Just because the 'I can't deal with reality so I make up words' left publishes something absurd, there is no need to mention it.
"mankeeping"; a made up word to justify women who are totally unaware of what a man is.
She might need you to mansplain it to her.
I'd mansplain it to her but, she woman understand it.
I have often wondered exactly how and when women became the sole definers of relationships.
If only we can get through this cultural moment where female (& LGBTQ+) entitlement and narcissism is not celebrated as a positive personality trait.
Or maybe women will realize that there might have been unforeseen and unintended consequences to fighting for and gaining equal rights from the patriarchy. I suppose the idea that gaining equal rights was attached to gaining increased responsibilities - including increased emotional strain - didn't cross their minds?
"All the Misandry Fit to Print"
I used to have a fairly active social life before marriage, kids, a house, etc. Once kids arrived, most free time was gone and my friends moved away except for one I get together with every so often. The days of the bowling league and elks clubs, or even just hanging out at the local watering hole are gone.
Wonder how many of these man keeping women married drippy sensitive types who seemed to “get them” but are now bored with the guys.
Some people get a dog and don't really know what to do with a dog. So they kinda train it, kinda ignore it, kinda discipline it, but mostly they spoil it because they don't really know what to do with a dog.
And over time, the dog gets more and more spoiled. It shits where it wants, pisses all over, destroys shoes and clothes and furniture, it growls and snaps if it doesn't get it's way.
But it's loving and puppyish when it does --which makes the person who doesn't know what to do with a dog all nostalgic and happy with their spoiled rotten dog and they spoil it a bit more.
This is what has happened with women.
They don't understand that everything they have they have because men let them have it. That men pay for every privilege they have, every right is fought for and defended by men.
They don't understand that a spoiled, bad dog can be kept in a cage.
And the dog can do nothing about it.
Read my list above.
Also there are significant differences between the genders concerning standard curves for emotional needs, responses and strategies. Perhaps men typically have unreasonable expectations of women and women typically have unreasonable expectations of men. I remember a cartoon from decades ago which went like this: "You only love me to get sex!" "Well, you only give me sex to get love!" [Pause - followed by image of them throwing themselves into each others' arms joyfully] "LOVE ME!"
Why do I get the feeling this was written as a book plug.
And it was accepted by a GREAT publisher!

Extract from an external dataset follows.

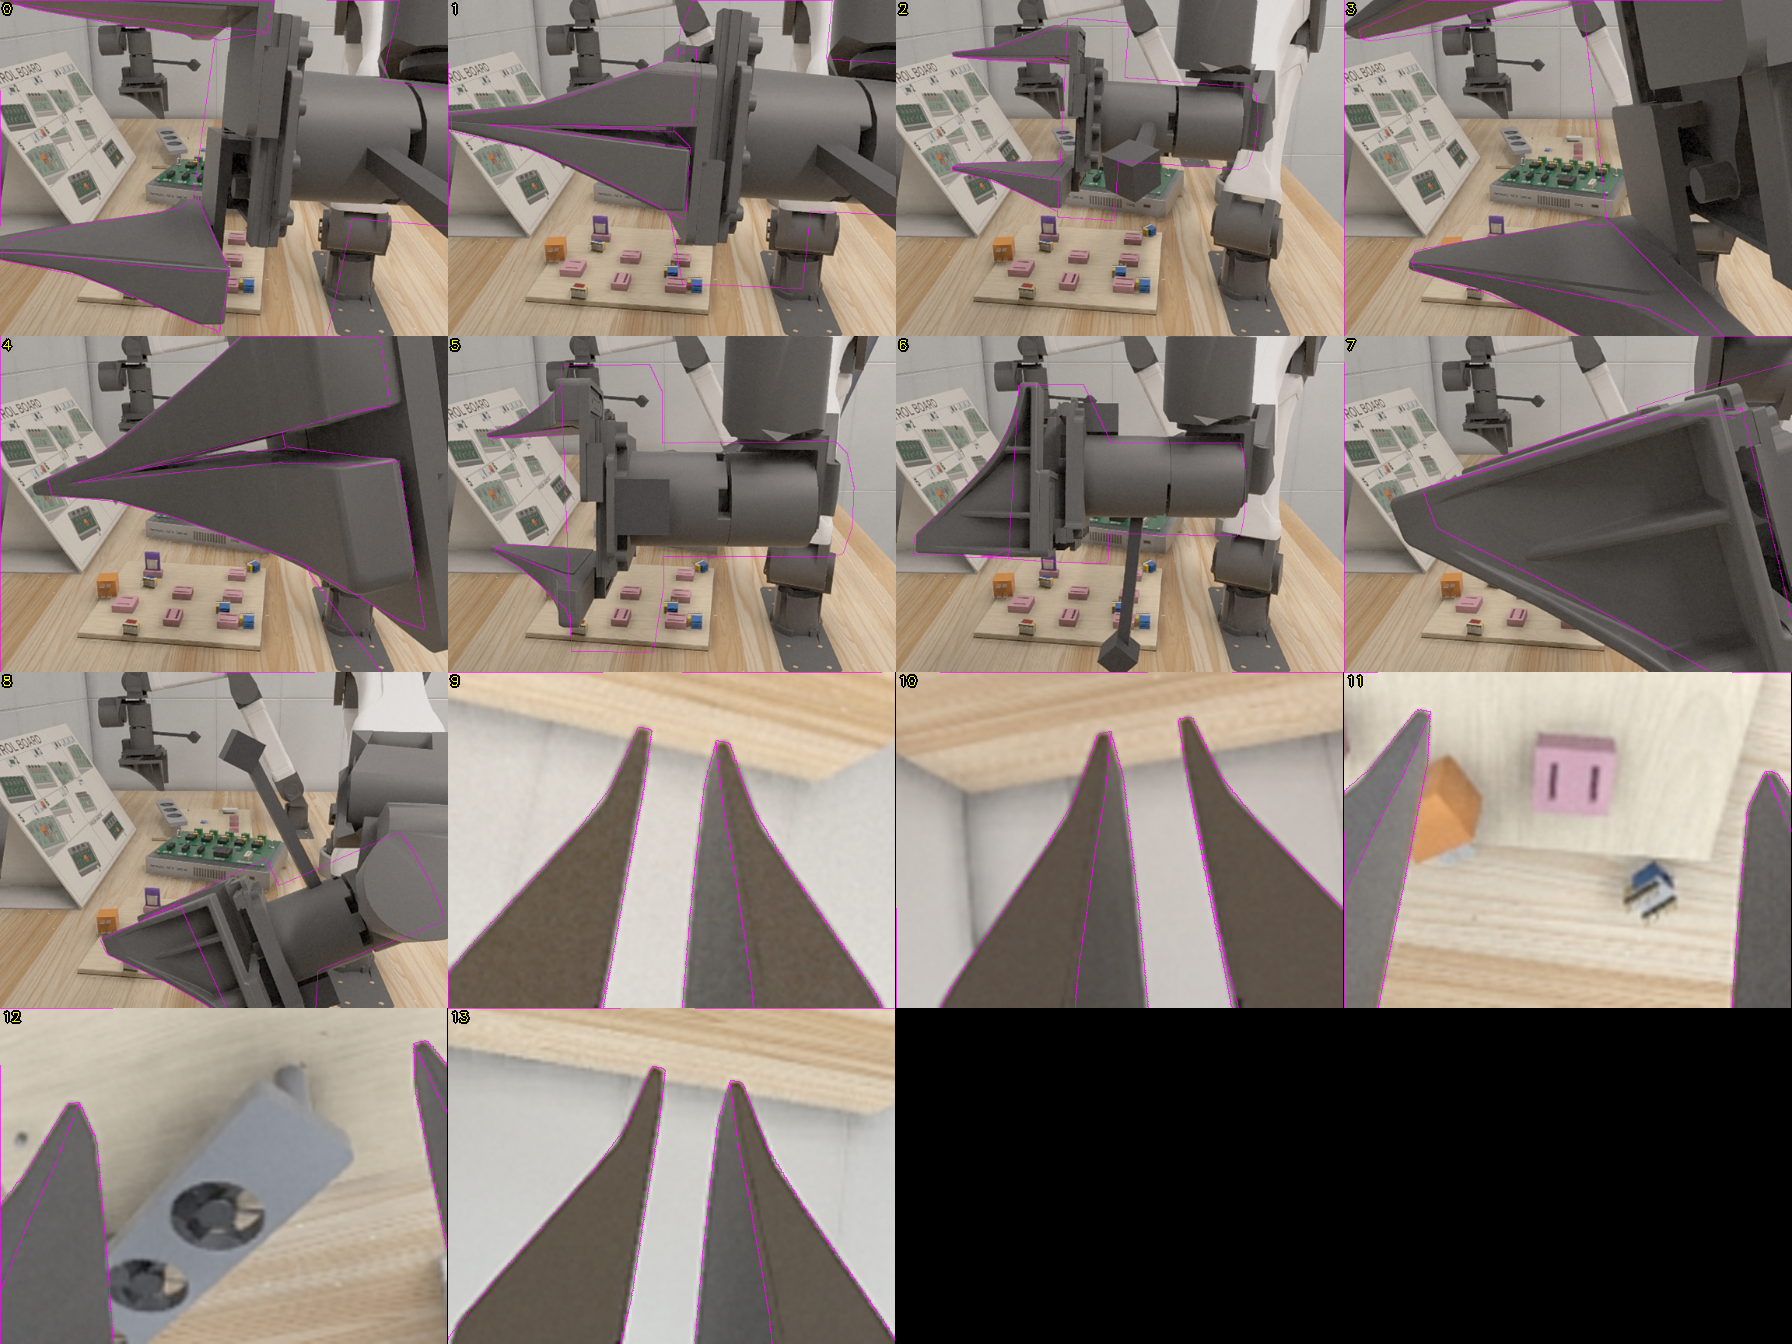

I suppose this is a good indicator of just how really well off Americans are materially that we have the money and the leisure to waste time worrying about relationship thingies and feelings and can read dozens of articles and books devoted to emotional issues and social trends instead of working our fingers to the bones planting and cultivating our survival gardens from "can" until "can't" every day.
Truly a wonderful publisher. Some say the best publisher. People come up to me, they say, "Emma, you really lucked out with that publisher, they're a great publisher, your book's going to be 'uge!" And that's lovely. Really, it's lovely.